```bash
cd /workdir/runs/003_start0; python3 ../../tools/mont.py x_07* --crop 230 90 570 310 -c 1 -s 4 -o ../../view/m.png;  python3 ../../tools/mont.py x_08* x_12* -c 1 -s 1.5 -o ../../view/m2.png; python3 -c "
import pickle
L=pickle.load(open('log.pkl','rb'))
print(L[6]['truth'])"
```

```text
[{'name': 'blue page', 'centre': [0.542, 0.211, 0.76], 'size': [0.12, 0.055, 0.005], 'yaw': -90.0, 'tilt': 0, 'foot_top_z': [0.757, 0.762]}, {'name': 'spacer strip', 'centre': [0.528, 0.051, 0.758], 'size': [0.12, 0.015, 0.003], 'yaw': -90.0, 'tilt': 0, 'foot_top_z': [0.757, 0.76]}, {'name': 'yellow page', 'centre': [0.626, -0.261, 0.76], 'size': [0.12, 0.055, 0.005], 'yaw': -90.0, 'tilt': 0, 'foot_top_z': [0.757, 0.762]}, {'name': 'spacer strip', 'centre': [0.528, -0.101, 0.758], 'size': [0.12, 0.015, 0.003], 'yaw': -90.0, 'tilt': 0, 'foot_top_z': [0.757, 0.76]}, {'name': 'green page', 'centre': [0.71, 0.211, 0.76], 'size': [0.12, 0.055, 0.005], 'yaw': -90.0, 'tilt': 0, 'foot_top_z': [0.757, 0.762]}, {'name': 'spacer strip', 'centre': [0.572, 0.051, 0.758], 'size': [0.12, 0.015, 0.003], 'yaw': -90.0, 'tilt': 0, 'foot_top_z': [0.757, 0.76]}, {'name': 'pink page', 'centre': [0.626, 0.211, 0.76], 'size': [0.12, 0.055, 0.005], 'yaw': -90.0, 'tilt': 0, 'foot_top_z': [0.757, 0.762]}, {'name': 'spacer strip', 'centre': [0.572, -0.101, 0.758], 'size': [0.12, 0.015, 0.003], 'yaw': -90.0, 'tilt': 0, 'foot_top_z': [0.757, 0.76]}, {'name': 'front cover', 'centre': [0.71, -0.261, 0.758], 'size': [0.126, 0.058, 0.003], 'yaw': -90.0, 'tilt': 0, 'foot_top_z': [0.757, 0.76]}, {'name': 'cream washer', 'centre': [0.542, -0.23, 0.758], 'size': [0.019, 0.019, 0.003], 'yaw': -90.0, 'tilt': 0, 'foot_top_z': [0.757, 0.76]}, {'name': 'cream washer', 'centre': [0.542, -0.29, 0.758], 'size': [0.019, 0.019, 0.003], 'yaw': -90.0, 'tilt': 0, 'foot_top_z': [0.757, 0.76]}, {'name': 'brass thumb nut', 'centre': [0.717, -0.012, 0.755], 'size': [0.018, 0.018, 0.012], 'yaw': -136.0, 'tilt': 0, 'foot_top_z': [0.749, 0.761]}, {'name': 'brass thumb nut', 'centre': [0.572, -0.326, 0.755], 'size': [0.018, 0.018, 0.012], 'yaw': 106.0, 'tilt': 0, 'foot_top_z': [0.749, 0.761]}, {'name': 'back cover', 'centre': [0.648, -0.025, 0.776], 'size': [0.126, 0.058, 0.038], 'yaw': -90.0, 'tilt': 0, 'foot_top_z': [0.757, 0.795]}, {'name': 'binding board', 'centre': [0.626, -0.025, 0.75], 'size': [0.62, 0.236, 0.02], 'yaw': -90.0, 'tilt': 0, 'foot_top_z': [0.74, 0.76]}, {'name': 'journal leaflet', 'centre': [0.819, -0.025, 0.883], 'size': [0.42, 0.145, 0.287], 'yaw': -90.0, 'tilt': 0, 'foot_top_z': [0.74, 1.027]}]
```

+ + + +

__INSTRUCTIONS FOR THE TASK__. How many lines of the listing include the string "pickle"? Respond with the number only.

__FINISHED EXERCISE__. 2